Ehsan Jahandarpour is CMO of Top10best.io. He is an experienced data-driven CMO, serial entrepreneur, and globally recognized growth hacker.
When it comes to budgeting for marketing spend, enterprises and large organizations allocate a big portion of their budget to paid marketing and often try to get seen in the shortest possible period of time. That “selling now” tendency distracts many CMOs and marketing leaders from focusing on organic channels. Because Google’s algorithm is not crystal clear to everyone and is updated frequently, it is essential to know how to approach SEO.
In my company’s SEO experiment lab, we have tested hundreds of scenarios on the main search engines, including Google, Bing and Yandex, to demystify SEO practices and verify them as valid and measurable organic channels for growth. However, the truth is that even if you write the best quality content and use latent semantic indexing terms, as well as secondary and primary keywords, the search bots may misunderstand your context if you don’t assign the right entity to your content.
What is entity SEO?
While entity SEO is a relatively new term, it is still built upon technical SEO and schemas with a focus on entities. We can define entities as unique, distinct and well-defined things that carry meaning. They don’t have to be physical objects and can stand alone from other entities.
Developing contextual links between entities in your content improves your UX and can create a common vocabulary to guide your website’s visitors. You can do this by using synonyms, antonyms and homophones. These are terms that people often use in a given context. They are useful for describing your business, products and services.
The semantic HTML tag tells bots what the page sections are about, making the page more readable by search engines. This tag should include entities.
Why is semantic SEO important?
Since AI may not be mature enough yet to be precise in all cases, relying on SEO and automation tools alone would be a big mistake, especially because they lack the human intelligence to differentiate between right and wrong. Here is an example: If you write content about veneers for your teeth, content writers who don’t use semantic SEO would tend to optimize it with medical and dentistry keywords and start building links as a normal practice. According to Search Engine Journal, semantic SEO is “the process of building more meaning and topical depth into web content. By doing so, you help Google crawlers better understand your content.”
Keywords and link-building might have been enough five years ago, but now you must guide search engine bots to read and understand your content the way you intend, and to do that, you should use technical SEO and schemas. However, when you tag your content to a schema, you should always understand the context of the entity and ensure you are choosing the accurate entity. In this example, when you search Wikipedia for entities, you will see that “veneer” can refer to dental veneers and countertop veneer; tagging the wrong entity in this case could make or break your strategy.
To improve your entity repository, create your own knowledge graph. In general terms, a knowledge graph is a database that stores a set of interconnected nodes. Consider a node to be a word or term. Each node contains a description of a subject, predicate, object and other schema types. You can import the entities from reliable sources for definitions and create connections between entities.
What are the most common schemas?
Using entities requires you to implement data markups. As Moz explains, you can use Schema.org to find tags for your content in order to help Yandex, Bing and Google represent your page properly in their search results. These are the most common types of schemas, according to Schema.org:
“• Creative works: CreativeWork, Book, Movie, MusicRecording, Recipe, TV series
• Embedded non-text objects: AudioObject, ImageObject, VideoObject
• Event
• Health and medical types …
• Organization
• Person
• Place, LocalBusiness, Restaurant
• Product, Offer, AggregateOffer
• Review, AggregateRating
• Action.”
What semantic strategies should you implement?

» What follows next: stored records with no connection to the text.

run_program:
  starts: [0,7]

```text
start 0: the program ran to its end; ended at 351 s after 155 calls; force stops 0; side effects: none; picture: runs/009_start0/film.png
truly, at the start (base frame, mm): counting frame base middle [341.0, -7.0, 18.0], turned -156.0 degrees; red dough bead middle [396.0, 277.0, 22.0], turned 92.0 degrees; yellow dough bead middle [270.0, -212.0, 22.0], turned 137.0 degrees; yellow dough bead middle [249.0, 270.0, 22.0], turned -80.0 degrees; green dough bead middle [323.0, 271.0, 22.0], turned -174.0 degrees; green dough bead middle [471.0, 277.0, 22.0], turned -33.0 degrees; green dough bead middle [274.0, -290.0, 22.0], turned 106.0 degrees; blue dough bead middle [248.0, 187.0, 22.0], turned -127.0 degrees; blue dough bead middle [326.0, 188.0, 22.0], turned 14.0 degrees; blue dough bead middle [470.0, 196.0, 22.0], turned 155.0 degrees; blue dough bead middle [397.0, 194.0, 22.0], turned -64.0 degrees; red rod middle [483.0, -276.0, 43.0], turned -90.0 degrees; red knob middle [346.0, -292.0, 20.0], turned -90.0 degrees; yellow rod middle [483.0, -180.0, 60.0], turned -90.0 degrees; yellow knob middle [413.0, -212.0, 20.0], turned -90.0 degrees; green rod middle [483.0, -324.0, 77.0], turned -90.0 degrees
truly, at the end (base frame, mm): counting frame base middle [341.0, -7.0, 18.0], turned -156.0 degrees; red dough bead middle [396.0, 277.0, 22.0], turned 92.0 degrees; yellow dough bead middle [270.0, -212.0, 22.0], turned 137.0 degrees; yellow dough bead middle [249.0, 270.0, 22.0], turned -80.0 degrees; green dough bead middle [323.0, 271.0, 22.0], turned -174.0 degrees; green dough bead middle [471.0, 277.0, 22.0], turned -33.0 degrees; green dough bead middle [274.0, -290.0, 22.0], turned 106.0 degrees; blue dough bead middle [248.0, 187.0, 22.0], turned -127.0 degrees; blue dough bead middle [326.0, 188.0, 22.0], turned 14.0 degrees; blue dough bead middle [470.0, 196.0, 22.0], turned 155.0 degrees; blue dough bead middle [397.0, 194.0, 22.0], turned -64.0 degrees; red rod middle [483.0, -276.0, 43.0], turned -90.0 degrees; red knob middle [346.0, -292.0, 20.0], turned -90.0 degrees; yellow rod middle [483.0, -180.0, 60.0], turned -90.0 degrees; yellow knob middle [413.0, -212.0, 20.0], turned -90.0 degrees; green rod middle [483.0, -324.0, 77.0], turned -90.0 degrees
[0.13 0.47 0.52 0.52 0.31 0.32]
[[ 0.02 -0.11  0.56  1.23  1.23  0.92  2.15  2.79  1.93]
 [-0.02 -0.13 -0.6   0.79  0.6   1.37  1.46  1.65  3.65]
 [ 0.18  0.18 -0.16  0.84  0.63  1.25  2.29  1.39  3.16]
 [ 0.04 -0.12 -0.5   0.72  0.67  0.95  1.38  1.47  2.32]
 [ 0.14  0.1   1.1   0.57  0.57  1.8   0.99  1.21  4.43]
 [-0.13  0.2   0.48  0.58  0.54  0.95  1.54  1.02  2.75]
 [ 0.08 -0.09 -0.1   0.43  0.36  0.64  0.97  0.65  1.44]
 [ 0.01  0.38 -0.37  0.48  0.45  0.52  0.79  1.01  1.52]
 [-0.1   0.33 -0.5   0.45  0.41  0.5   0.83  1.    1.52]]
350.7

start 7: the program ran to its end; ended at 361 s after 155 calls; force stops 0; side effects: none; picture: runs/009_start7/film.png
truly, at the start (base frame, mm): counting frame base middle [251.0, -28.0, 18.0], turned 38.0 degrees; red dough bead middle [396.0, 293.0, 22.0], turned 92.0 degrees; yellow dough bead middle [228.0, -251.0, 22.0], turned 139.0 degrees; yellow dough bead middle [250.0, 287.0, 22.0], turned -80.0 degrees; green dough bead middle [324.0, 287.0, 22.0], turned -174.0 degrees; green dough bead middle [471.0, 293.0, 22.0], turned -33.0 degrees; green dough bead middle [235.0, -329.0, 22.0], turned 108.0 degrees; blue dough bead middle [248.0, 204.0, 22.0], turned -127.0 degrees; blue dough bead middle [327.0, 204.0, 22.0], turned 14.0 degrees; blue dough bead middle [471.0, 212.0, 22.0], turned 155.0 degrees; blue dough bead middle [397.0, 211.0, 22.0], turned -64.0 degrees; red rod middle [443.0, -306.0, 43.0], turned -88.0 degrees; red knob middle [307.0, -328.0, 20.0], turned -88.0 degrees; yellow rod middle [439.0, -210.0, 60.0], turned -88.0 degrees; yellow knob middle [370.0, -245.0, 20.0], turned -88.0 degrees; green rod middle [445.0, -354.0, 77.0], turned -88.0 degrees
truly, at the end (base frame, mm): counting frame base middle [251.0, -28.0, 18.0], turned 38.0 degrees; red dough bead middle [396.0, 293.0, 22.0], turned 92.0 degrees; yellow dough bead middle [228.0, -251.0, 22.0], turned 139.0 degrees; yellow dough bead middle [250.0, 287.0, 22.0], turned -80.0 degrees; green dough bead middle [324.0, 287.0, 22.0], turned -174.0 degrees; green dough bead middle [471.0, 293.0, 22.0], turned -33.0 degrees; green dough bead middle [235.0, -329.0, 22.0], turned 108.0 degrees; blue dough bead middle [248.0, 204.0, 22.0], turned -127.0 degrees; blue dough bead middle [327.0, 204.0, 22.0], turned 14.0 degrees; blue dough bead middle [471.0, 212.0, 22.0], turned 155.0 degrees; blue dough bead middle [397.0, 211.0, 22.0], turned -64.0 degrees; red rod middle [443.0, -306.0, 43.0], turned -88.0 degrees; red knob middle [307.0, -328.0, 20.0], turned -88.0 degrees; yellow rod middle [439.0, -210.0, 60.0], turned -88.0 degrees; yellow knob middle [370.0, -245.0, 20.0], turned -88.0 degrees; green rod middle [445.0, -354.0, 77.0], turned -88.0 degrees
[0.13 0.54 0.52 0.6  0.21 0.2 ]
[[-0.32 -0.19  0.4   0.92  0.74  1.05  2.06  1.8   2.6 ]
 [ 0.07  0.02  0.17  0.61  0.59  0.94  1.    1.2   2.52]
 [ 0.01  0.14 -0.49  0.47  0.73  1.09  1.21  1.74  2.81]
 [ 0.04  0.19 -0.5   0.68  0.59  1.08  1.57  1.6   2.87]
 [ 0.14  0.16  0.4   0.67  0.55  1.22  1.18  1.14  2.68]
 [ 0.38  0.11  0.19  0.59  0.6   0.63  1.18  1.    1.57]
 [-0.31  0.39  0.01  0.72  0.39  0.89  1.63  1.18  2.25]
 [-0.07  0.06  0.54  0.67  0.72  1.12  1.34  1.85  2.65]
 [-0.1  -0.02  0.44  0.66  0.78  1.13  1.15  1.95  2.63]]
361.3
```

Creating new content is tempting, especially if you have the resources; however, it is best to develop a strategy before implementing semantic SEO in new content. Here are some points to consider:
1. Analyze your site structure and crawlability to make sure your crawl budget—the number of pages a search engine crawls on your website in a certain time period—is spent correctly.
2. Analyze your content and assign the right entity to it.
3. Make sure your page title contains the entity.
4. Create the knowledge graph and define entities clearly.
5. Consider using silos to prove your topical authoritative competitiveness over competitors.
6. Improve the customer journey using enhanced internal linking between pages and entities.
7. Always improve your existing content before creating new content.
Do let me know if you have any questions about how to use entity-based SEO to improve your organic growth—and share your experience with the results that you have achieved using this strategy.